Vakoc's advances against the aggressive cancer are proceeding as Cold Spring Harbor Laboratory has committed to a historic agreement that will bring its groundbreaking research to the bedsides of patients in the North Shore-Long Island Jewish Health System.

The pact is a $120 million collaboration involving the development of clinical trials and treatment strategies for a variety of cancers based on the laboratory's most promising investigations.

Neither institution has yet announced which trials will be among the first offered to North Shore-LIJ patients. A clinical study of an aggressive form of breast cancer was underway before the collaborative agreement was announced.

Cancer experts at both institutions are riveted on the development of targeted therapies. These medications home in on specific molecular mechanisms -- weak spots -- in cancer cells, like the molecule dubbed BRD4, identified by Vakoc as a bull's-eye to target in AML.

"Traditionally, we have treated cancer by interfering with the mechanism of cell division," said Dr. George Raptis, vice president of North Shore's Cancer Institute in Lake Success, referring to chemotherapy. He describes chemo as indiscriminate -- killing cancer cells but often scathing healthy ones in the process.

"Cancer cells divide quickly and are more amenable to being destroyed by these drugs," he said of chemo. "But with an increasing understanding of cancer on a molecular and genetic level, we are now able to find not one but numerous Achilles' heels."

The hope, Raptis said, is to gain more precision treating cancers of all kinds through translational medicine -- bringing what is learned in the lab directly to patients.

Raptis describes researchers at Cold Spring Harbor Laboratory on parallel missions -- searching for specific vulnerabilities in cancer cells while simultaneously hunting for medications to assault those sites.

Other cancers also studied

Vakoc's investigations are among numerous cancer studies underway at the laboratory, situated on a hilly and deeply arbored campus overlooking the harbor. The lab is celebrating its 125th anniversary this year.

Dr. David Tuveson is studying cancer of the pancreas and working on a possible diagnostic for the disease.
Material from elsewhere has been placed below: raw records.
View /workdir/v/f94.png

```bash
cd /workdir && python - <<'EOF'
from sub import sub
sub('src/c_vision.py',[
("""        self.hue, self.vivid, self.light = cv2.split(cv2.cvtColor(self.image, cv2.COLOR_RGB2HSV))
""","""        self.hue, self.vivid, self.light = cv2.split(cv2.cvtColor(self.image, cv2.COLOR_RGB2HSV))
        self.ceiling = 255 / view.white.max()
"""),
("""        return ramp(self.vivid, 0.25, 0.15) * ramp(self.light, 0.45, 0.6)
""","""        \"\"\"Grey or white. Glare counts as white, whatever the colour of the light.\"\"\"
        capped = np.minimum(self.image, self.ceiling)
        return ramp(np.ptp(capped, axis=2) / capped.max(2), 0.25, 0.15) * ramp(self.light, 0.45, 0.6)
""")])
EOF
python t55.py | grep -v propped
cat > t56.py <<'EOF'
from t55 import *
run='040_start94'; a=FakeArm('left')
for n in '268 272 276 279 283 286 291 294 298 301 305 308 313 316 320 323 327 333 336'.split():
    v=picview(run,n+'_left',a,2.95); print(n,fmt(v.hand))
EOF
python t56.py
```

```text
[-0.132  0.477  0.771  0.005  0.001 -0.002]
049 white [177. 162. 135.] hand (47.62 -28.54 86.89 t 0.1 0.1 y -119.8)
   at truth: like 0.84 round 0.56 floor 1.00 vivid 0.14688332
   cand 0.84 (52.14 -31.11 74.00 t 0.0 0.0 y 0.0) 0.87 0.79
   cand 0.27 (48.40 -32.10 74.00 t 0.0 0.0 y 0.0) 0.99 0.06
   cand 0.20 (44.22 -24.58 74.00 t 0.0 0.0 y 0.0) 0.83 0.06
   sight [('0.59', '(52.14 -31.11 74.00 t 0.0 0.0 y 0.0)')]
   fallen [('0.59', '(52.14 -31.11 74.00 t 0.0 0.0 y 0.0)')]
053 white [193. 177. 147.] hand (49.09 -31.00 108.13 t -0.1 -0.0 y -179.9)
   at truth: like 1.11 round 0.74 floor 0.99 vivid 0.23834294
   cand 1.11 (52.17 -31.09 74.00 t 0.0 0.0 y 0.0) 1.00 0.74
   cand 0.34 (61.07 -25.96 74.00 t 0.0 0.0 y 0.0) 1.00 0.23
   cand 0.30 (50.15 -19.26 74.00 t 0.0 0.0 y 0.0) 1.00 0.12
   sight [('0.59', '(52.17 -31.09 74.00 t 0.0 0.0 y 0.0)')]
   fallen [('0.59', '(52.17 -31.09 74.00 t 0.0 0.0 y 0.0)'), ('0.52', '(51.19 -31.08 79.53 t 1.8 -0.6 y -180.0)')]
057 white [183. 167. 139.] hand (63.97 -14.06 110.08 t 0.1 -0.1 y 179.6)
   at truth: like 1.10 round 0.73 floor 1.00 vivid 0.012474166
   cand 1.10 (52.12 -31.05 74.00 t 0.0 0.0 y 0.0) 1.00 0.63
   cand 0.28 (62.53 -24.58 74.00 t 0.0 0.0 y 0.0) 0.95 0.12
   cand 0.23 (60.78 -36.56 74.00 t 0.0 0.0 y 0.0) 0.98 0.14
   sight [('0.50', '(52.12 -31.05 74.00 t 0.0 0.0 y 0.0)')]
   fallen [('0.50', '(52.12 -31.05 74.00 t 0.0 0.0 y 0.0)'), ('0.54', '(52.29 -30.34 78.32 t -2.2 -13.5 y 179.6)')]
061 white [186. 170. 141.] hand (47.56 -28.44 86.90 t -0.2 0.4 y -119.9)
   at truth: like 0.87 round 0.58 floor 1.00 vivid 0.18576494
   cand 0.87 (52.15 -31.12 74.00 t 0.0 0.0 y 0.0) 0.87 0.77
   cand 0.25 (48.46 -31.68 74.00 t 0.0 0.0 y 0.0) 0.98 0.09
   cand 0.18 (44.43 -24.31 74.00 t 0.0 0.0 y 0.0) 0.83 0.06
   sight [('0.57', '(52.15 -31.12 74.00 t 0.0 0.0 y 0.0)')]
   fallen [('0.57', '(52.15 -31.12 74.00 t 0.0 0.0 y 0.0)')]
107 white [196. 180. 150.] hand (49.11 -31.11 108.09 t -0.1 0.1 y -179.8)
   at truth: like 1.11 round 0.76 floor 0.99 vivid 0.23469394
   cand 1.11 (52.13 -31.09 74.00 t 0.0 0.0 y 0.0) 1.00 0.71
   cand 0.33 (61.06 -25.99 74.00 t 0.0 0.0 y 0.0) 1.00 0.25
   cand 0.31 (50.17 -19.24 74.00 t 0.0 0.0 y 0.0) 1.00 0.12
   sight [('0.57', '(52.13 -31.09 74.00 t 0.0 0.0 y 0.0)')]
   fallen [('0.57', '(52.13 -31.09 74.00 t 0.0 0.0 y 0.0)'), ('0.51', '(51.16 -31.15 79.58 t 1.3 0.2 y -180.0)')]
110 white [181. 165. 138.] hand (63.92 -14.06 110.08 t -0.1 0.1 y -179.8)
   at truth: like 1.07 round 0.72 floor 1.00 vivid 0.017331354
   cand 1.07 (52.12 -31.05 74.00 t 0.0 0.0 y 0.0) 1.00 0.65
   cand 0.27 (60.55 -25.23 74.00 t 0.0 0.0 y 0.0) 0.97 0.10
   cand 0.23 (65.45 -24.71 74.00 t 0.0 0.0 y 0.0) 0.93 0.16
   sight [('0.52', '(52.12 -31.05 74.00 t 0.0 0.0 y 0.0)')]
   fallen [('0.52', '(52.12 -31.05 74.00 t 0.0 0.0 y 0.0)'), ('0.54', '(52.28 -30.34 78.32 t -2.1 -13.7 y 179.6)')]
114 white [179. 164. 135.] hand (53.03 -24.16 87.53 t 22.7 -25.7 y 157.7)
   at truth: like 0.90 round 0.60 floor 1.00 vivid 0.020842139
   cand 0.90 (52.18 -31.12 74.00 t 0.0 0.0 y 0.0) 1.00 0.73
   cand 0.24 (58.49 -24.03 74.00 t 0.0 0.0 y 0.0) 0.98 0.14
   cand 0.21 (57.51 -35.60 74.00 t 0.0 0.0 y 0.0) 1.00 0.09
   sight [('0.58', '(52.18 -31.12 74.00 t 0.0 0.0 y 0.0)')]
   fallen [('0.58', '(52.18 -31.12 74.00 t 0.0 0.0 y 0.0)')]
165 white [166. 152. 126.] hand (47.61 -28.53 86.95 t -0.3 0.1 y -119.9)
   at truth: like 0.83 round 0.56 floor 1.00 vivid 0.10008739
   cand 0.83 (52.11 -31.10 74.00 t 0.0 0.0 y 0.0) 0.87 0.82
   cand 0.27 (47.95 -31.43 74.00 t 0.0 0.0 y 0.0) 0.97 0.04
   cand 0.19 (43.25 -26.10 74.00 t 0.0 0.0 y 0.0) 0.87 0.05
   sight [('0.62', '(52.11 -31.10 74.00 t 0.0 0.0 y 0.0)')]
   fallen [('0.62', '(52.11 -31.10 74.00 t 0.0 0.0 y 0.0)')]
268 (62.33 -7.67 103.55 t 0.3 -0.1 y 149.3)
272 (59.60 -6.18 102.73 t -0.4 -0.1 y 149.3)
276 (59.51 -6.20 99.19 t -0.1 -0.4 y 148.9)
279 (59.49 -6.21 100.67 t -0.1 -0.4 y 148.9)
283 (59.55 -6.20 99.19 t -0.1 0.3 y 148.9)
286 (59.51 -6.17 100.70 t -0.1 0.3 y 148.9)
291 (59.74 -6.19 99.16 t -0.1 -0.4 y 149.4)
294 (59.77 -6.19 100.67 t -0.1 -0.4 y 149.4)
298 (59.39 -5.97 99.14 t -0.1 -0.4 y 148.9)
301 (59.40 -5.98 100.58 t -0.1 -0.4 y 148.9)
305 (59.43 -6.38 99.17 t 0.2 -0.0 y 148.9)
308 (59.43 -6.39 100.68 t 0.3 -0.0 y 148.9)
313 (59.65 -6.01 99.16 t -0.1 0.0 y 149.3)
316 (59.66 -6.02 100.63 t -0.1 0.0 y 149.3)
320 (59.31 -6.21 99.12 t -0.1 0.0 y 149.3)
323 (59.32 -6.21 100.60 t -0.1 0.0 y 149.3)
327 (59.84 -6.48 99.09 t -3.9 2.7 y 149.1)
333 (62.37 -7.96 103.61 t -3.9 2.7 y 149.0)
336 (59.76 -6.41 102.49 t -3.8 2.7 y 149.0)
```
Raffaella Sordella is delving into the causes of drug-resistant lung cancer.

Last year, Mikala Egeblad won a highly coveted $2.5 million breast cancer research award from the Department of Defense. Another breast cancer researcher, Nicholas Tonks, is exploring drug resistance in an aggressive form of the disease.

Tonks, a scientist on the campus for 25 years, said he was collaborating with North Shore-LIJ long before the agreement was announced.

His work focuses on tumors stippled with the protein HER-2. About 1 in 5 breast cancers, according to the National Cancer Institute, have the HER-2 mutation. The gene is an indelible signature for an aggressive form of the disease.

Although a breakthrough drug, Herceptin, was approved by federal regulators in the late 1990s, a significant number of patients' cancers become resistant to it within a year to 18 months, Tonks said.

"What we're doing is working on alternative strategies, some of the things that industry is not doing," Tonks said.

His experimental medication focuses on enzymes known as tyrosine phosphatases. He and North Shore-LIJ doctors are investigating whether the enzymes can be exploited to aid women whose cancer battle otherwise would be lost to drug resistance.

Raptis, meanwhile, said North Shore-LIJ already draws patients from throughout the region and around the world. He thinks the alignment with Cold Spring Harbor Laboratory will tremendously enhance clinical cancer care.

"I literally cannot say how excited I am," Raptis said. "It's a world-class institution."